Hypnobirthing birth experience

new baby

by Joanne

I woke at 3am feeling a bit damp and uncomfortable, nothing unusual I had been feeling like this at night for a few weeks now. A few light tightening’s, nothing that made my heart skip to be honest as I the false alarm the week before had made me relaxed about getting hicks, so I laid back down to rest and put on “Graves” as the colour and calmness track had become nick named..

4am and the tightening’s are feeling more like small cramps..hmm perhaps this is it I ponder..it’s my kind of time in the night, I’ve had a good 5 hours sleep, I feel awake and my body is telling me to eat…maybe this is it? I laid back down and told myself it probably wasn’t so no point going in to overdrive just yet..

5am Maisie stirs next door, yes the tightening’s are still going, if this is a false alarm, I think to myself, it should start to slow or stop..lets put Graves back on and see..at 6 if I’m still awake I’ll get some brekkie..

6am Maisie stirs a little louder and Steve wakes..I feel I need to tell him there is a good chance this time it’s real! I get myself in to some comfy clothes and head downstairs for tea and cereal. I notice that getting these ready is actually taking me a long time and I feel distracted by the cramp but I manage to prepare and sit and eat the cereal.

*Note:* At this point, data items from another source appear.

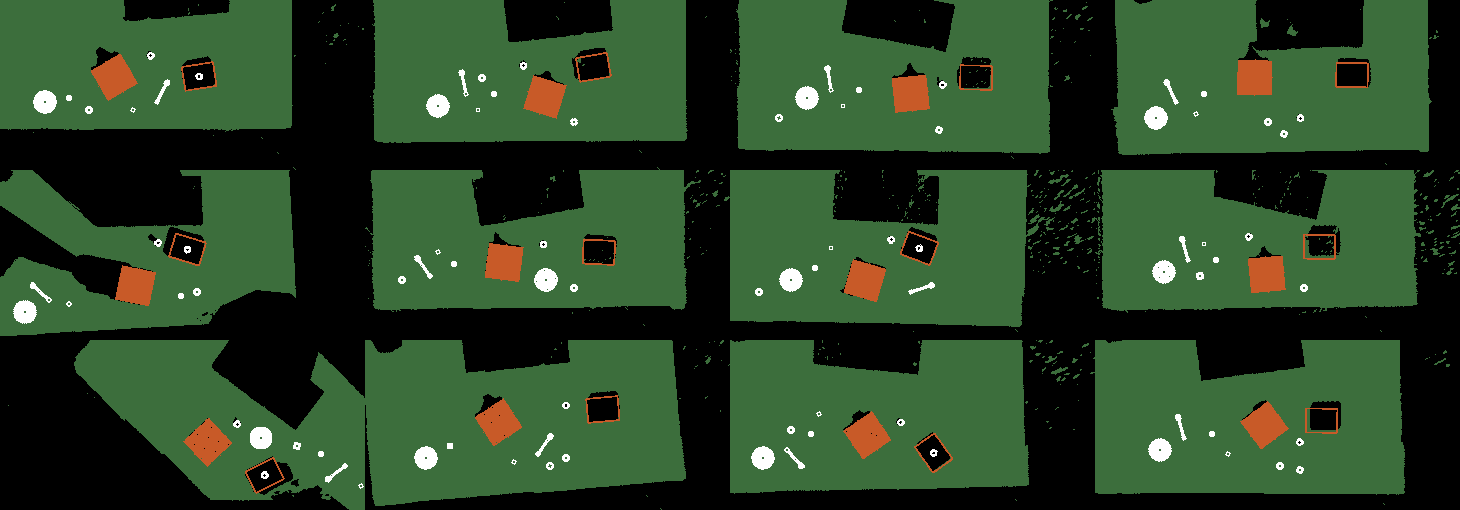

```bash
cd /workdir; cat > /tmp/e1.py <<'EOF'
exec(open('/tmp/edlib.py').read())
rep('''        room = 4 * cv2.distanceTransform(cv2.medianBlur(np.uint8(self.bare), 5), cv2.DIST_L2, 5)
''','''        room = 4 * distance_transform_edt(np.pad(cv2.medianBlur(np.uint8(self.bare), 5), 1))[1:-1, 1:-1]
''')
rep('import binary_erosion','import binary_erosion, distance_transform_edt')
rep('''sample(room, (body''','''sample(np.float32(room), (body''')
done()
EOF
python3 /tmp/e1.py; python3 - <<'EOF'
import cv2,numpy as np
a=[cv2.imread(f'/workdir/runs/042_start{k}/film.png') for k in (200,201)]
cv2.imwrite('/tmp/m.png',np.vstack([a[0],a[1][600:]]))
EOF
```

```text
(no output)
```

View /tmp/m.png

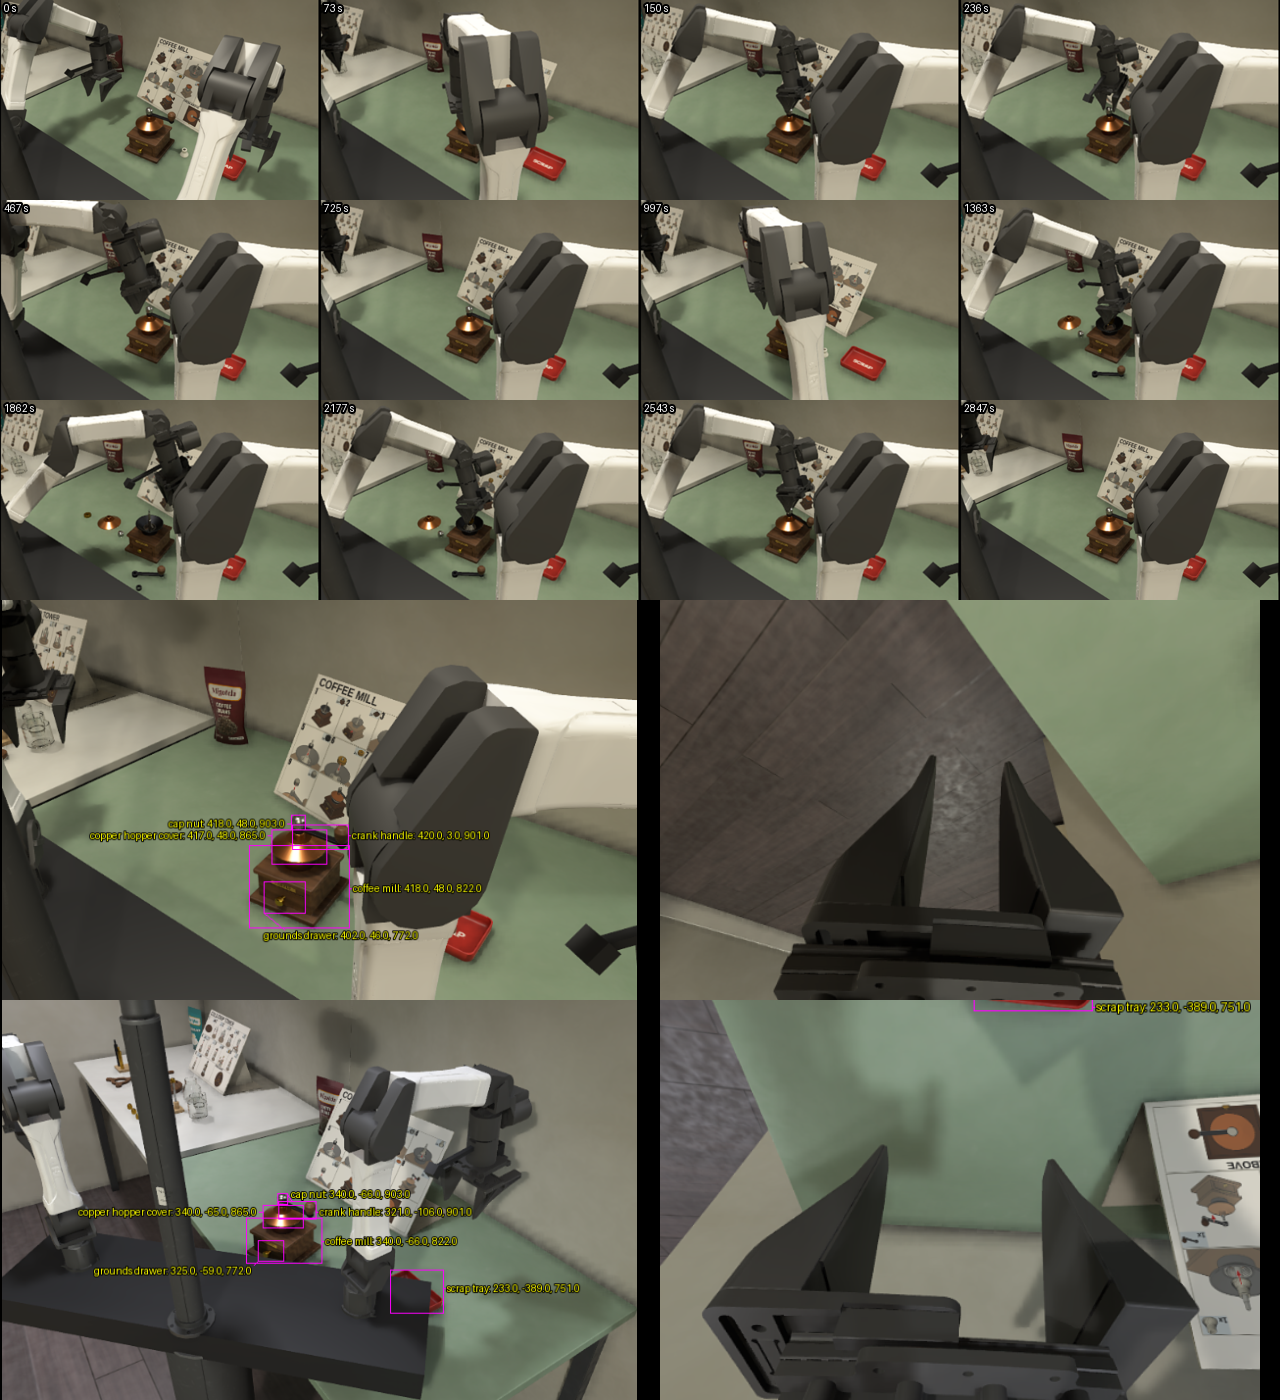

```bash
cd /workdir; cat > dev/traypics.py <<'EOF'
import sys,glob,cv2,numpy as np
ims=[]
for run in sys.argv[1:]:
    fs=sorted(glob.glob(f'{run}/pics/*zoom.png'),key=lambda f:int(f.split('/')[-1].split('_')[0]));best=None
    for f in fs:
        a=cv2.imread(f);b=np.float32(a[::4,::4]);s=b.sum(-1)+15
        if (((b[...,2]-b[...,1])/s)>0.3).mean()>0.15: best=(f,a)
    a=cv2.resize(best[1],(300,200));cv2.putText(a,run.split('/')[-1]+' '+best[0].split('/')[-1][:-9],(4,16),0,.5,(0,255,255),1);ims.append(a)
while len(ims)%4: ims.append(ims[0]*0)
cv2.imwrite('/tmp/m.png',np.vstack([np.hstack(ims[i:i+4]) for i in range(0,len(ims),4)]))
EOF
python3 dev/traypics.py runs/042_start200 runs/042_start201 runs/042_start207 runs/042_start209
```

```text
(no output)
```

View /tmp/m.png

6:30 Steve is downstairs and it’s clear to me that I am labour as I start to look to places in the living room to get “more relaxed” – I start commanding Steve around, there suddenly seems like a lot to do, get the ball pumped up, get the bags of stuff from upstairs, get the tens on, think about getting Maisie out of the house..and for the next hour and half Steve runs round working on all this whilst trying to get me more relaxed. I start to feel a bit anxious and he puts on Graves downstairs for me.

By the time John my brother in law arrives to take Maisie at 8, the surges are strong, the tens is on it’s first setting and I have found a place in our living room in a position I like and am concentrating on Graves fully..a switch flicks and I feel every surge rapidly loosening me and progression is fast.

Maisie leaves and Steve suggests I visit the toilet, I try but my body tells me to go back to the living room – I go back to my place in the living room, Steve is timing my surges and decides to call the Midwife.

I start to feel a little adrenaline and panic, as I knew things were not far away now, I almost feel teary as a muscle in my shoulder strains and I’m guessing it’s about 9 am now and I’m about to transition.

One more up breath and I feel a another switch, I start to make noise as I push, I pushed a few times, rested for a breath and pushed again, I feel a trickle of warm water down my leg. I felt him, his head and heart inside me, it’s very low down - I announce to Steve “he is coming”, it’s at this moment I know that the midwife will not be here and it is down to us!! I don’t know if Steve does.

I get him to get a mat, when he has done that I get him to take my trousers off, he tries with my socks still there, I point that out..I then ask pants..I know his head is emerging, Steve sees that too and says oh my god! I breathe quickly and ease his head out. Steve says oh my god again! Steve tells me to push/breath again and in a few breaths I feel the slithery exit and realise that Steve is holding him! He cries I think we are both very relieved!

We are now not 100% sure what to do, Steve grabs a towel and wraps him I hold him next to my skin to try and keep him warm, we know it’s about 20 past 9.

Knock knock Maria my mid wife is here, she gets to work straight away, calming Steve, drying George properly, getting me sat on the sofa, placenta comes away, then Steve cuts the cord. Maria helps to tidy up me and the house and fills out what she can on the forms..

By 12 Maria is gone and we are all sat back on the sofa revelling in the overwhelming satisfaction of the speedy, drug free, tear free, mess free birth experience as we both delivered George personally and independently in to our living room, home and lives.